Adeline Oliver: Aged 61, from Johannesburg
Position: Operating Theatre Nurse
Location: MSF-supported hospital in Lashkargah,
Helmand province, Afghanistan.
When I arrived in Helmand province in December 2011 it was extremely cold with frosty mornings. It’s spring now, which is beautiful, but some days are unbearably hot. I’ve been working for nearly six months, supervising nearly 20 nurses and 20 cleaning staff in the operating theatre, sterilisation department, intensive care unit and female in-patient department of Boost Hospital, which sits on the outskirts of Lashkargah.
My relationship with the Afghan staff I supervise is good. But the language barrier is still a challenge – particularly in the female inpatient department. Only the supervisor speaks very minimal English, so it can be difficult to get messages through. It is hard to find qualified, English-speaking staff, especially in an area like Helmand which is heavily affected by years of war. In the sterilisation team, most of the staff I oversee are illiterate, but they are very committed and a pleasure to work with. Together we have found creative ways of communicating by using drawings to get the point across.

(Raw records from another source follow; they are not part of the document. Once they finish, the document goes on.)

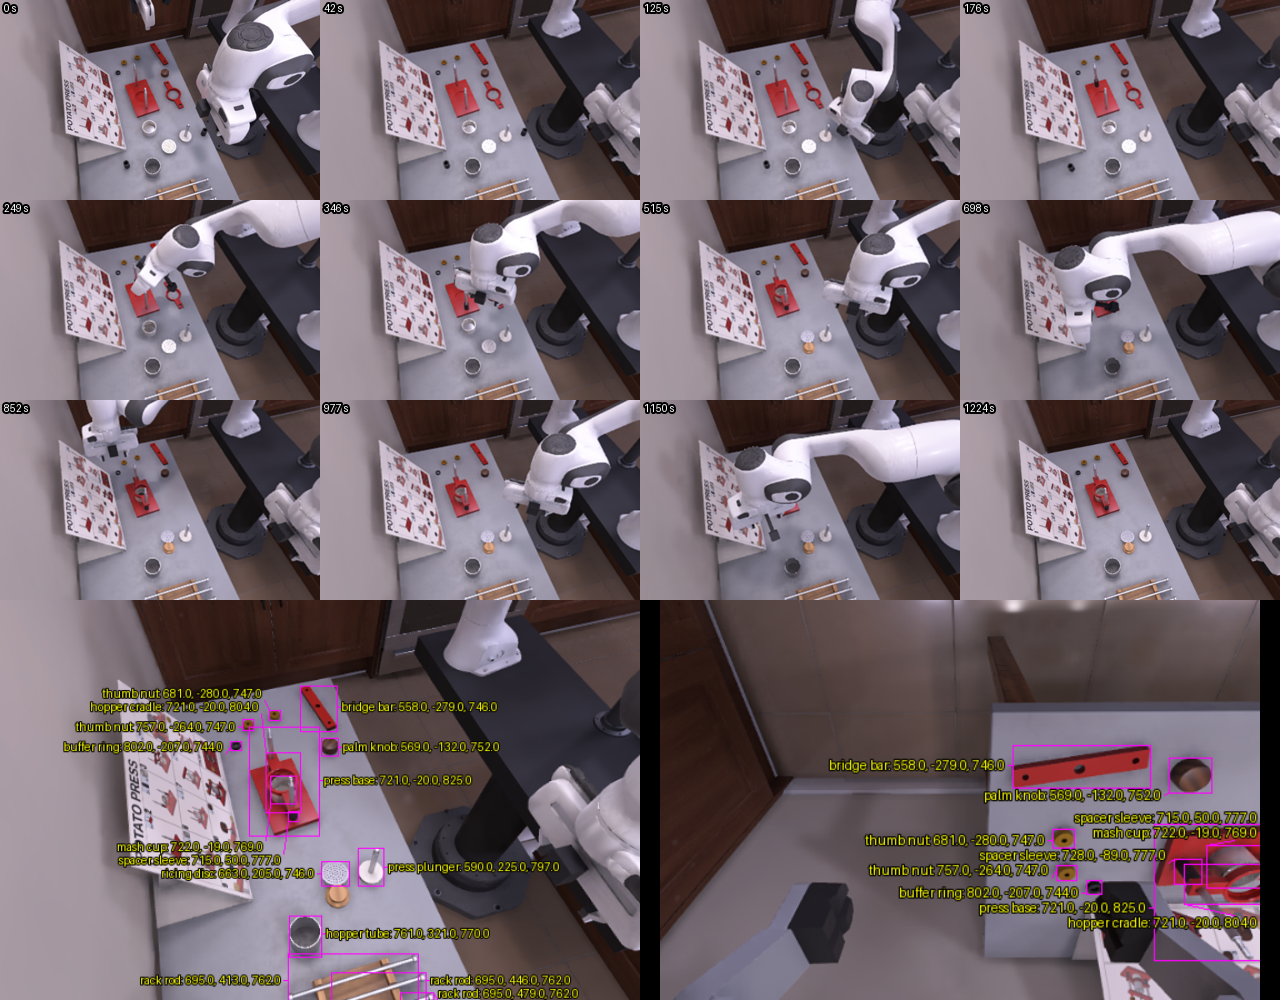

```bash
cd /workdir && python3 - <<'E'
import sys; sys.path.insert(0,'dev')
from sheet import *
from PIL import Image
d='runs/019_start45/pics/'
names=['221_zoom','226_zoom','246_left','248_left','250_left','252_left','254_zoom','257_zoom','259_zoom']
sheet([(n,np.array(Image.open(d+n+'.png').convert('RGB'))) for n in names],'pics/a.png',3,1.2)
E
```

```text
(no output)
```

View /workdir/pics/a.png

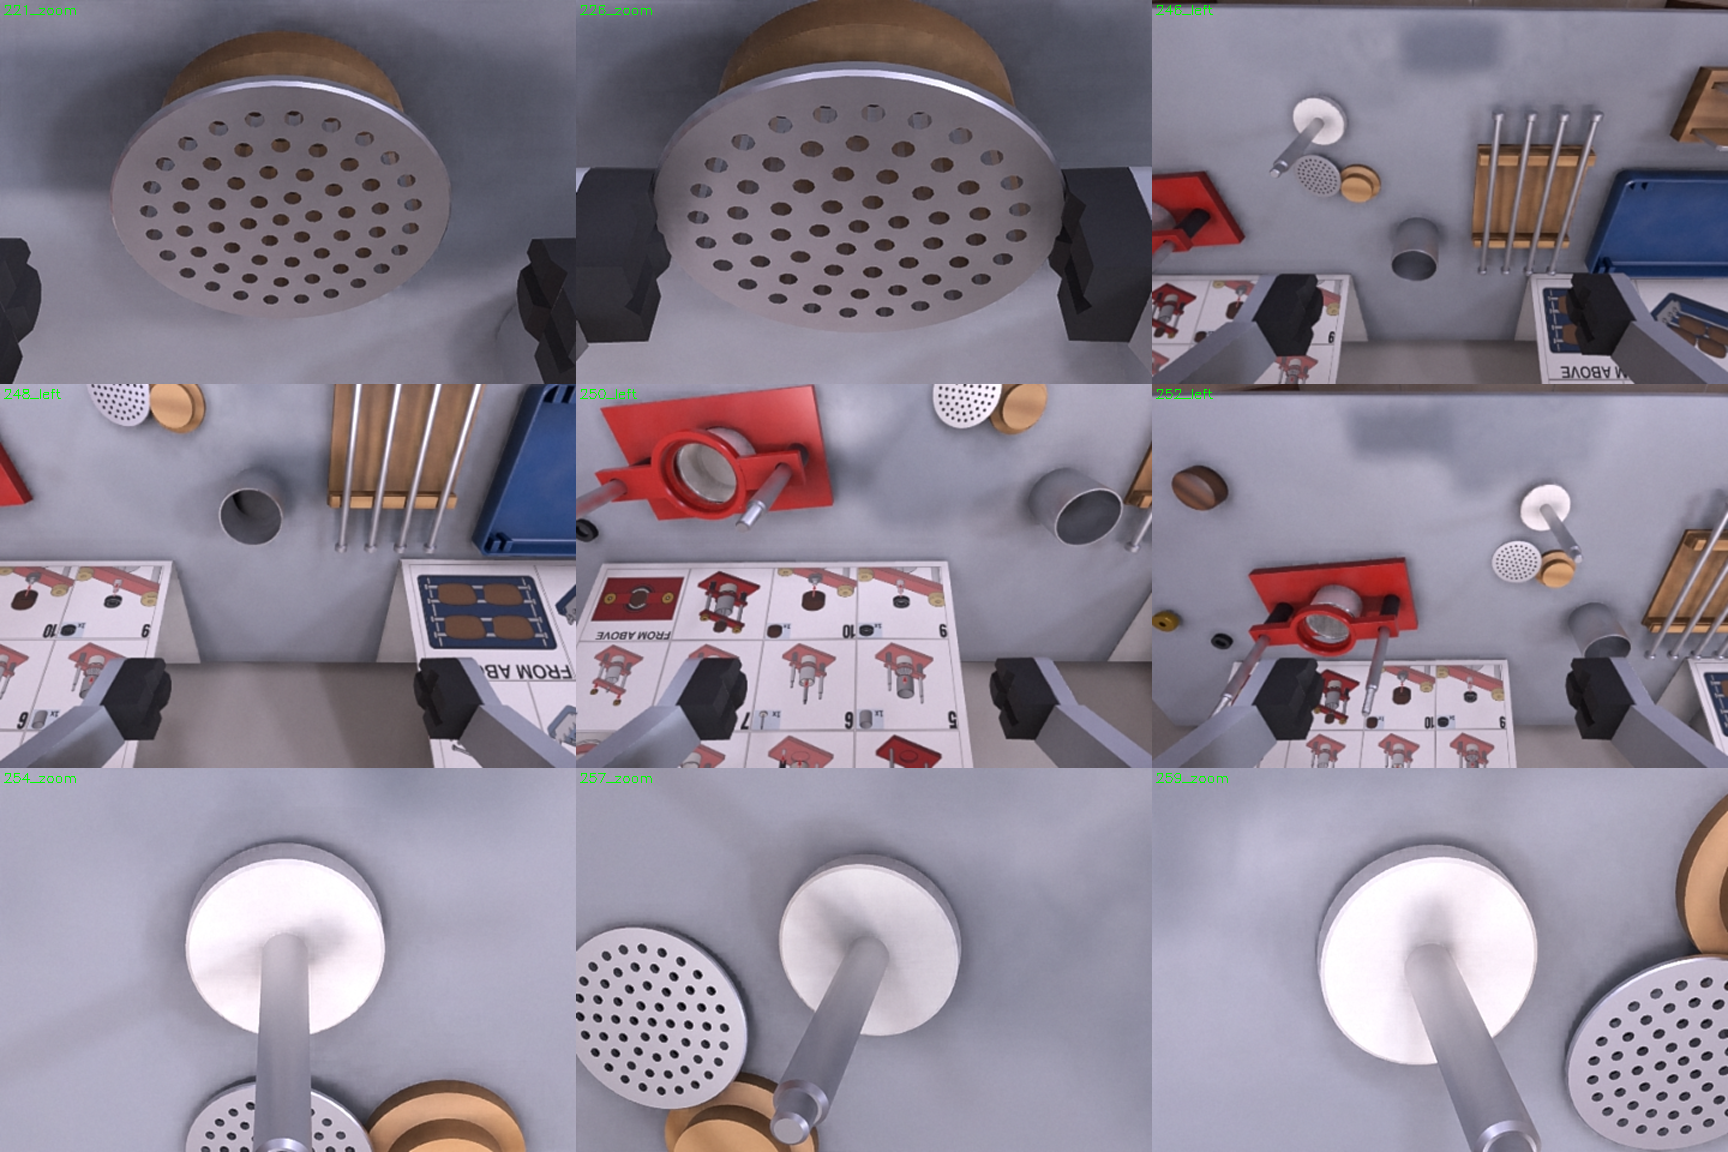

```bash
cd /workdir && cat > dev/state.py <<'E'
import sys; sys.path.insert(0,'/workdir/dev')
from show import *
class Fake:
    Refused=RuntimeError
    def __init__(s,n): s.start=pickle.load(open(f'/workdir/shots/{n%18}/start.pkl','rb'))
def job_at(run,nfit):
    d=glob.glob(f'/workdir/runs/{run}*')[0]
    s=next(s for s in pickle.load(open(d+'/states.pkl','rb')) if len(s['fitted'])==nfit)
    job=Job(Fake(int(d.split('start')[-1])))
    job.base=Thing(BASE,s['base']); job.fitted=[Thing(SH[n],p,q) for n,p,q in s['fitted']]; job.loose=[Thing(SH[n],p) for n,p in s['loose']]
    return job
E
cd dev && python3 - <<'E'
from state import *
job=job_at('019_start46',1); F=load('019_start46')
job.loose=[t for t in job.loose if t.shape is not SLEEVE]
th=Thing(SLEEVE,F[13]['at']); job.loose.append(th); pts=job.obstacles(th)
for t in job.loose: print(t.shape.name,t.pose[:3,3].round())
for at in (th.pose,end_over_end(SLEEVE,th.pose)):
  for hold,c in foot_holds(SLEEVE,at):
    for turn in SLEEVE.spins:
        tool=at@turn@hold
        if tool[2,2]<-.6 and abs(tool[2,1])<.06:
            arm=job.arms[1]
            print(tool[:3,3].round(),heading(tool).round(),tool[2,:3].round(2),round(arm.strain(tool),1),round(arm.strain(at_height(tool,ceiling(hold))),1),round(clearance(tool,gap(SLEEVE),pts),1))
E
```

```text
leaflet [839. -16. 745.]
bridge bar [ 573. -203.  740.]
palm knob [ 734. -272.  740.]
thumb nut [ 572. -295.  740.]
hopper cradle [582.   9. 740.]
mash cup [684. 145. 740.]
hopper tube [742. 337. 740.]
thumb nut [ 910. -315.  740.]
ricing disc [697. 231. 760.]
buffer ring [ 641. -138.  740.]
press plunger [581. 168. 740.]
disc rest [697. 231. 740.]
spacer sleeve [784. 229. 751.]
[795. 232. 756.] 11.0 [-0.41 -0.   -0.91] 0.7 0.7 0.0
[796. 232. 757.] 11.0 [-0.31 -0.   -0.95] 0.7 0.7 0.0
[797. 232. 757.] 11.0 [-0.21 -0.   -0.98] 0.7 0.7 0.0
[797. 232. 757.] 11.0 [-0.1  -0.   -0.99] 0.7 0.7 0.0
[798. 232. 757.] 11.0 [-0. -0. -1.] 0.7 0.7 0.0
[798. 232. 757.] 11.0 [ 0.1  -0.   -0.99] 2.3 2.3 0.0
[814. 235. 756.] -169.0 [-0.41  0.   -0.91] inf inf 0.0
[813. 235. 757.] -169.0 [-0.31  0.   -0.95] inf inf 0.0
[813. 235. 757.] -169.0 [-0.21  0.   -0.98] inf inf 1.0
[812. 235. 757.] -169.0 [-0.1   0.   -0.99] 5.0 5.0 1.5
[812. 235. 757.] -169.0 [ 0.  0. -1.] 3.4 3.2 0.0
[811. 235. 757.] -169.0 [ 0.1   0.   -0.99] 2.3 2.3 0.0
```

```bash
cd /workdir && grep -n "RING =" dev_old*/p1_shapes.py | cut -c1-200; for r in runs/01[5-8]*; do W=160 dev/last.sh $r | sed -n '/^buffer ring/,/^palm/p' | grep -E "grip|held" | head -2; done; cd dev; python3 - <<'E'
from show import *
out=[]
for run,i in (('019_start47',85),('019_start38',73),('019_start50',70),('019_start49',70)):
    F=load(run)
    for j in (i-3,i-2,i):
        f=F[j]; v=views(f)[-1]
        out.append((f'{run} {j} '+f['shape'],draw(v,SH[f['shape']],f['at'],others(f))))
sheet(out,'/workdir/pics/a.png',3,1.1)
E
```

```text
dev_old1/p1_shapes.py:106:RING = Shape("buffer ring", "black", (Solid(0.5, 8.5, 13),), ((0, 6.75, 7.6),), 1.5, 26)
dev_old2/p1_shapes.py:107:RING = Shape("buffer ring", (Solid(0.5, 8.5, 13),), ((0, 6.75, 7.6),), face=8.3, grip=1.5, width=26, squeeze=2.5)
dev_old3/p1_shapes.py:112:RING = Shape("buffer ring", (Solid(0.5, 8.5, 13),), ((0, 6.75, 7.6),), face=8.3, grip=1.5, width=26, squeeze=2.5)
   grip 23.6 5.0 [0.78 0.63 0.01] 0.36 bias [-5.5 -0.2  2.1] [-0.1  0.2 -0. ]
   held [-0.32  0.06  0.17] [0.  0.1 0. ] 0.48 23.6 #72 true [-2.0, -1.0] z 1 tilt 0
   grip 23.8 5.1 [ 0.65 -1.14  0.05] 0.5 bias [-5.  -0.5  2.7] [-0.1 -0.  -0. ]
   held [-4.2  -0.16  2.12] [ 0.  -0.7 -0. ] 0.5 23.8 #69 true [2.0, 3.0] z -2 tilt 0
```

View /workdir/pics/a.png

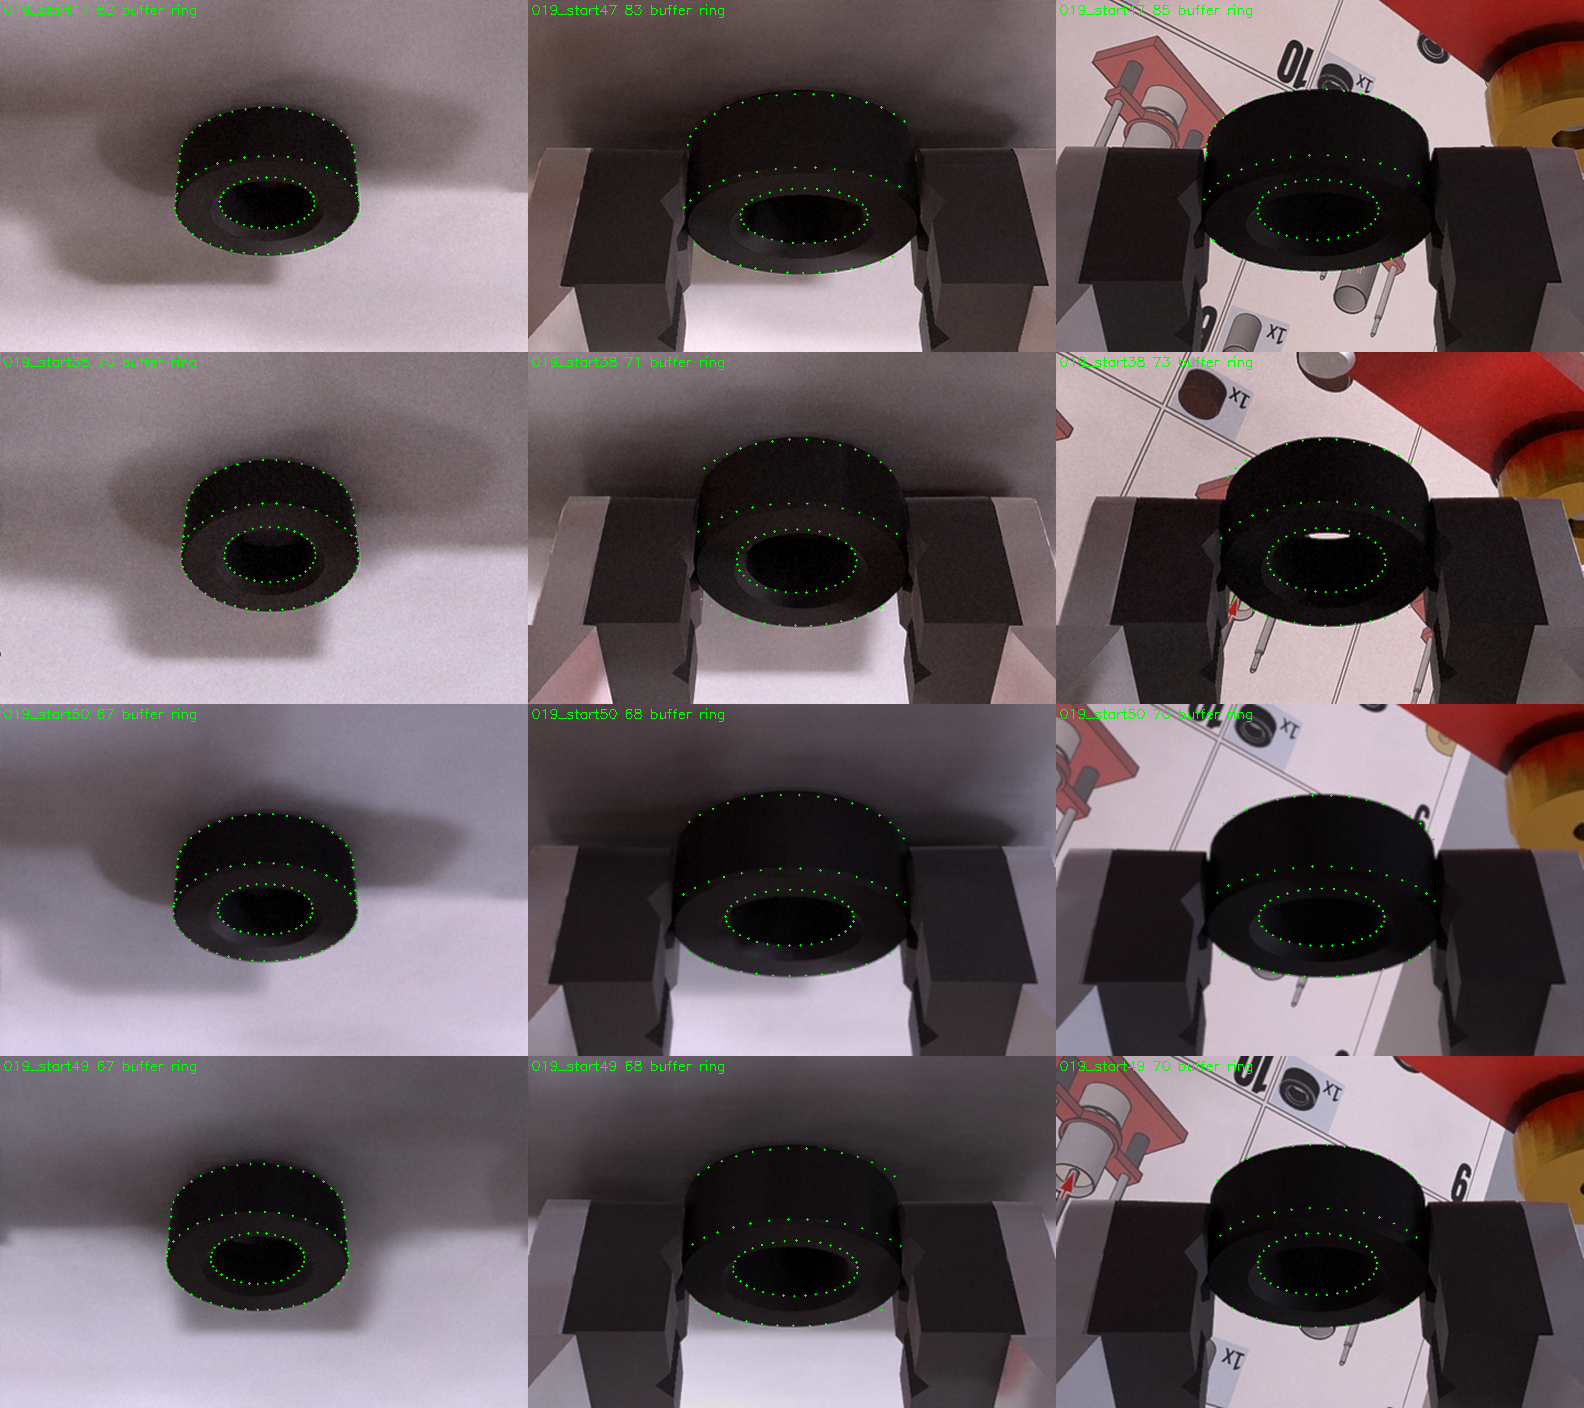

In the operating theatre we see a lot of general trauma cases – mostly road traffic accidents. Surprisingly, we see many children under the age of one with bladder stones requiring surgery – the youngest was only four months old! We suspect this might be due to water pollution. In winter, when I arrived, we saw many women and children with burn wounds from exploding oil heaters.
At least once a week we receive someone in a coma, the cause of which has really baffled me. At first we were not sure if the comas were drug-related, maybe malaria, or something completely different. One patient I really made a connection with was a 30-year old woman who came to us in one of these “unknown comas”. We managed to discover she was ill with hepatitis, and cured her. She woke up after five days in a coma. When I saw her later, she was so happy. She kept thanking us for saving her life. It was amazing to see the gratitude for MSF’s work.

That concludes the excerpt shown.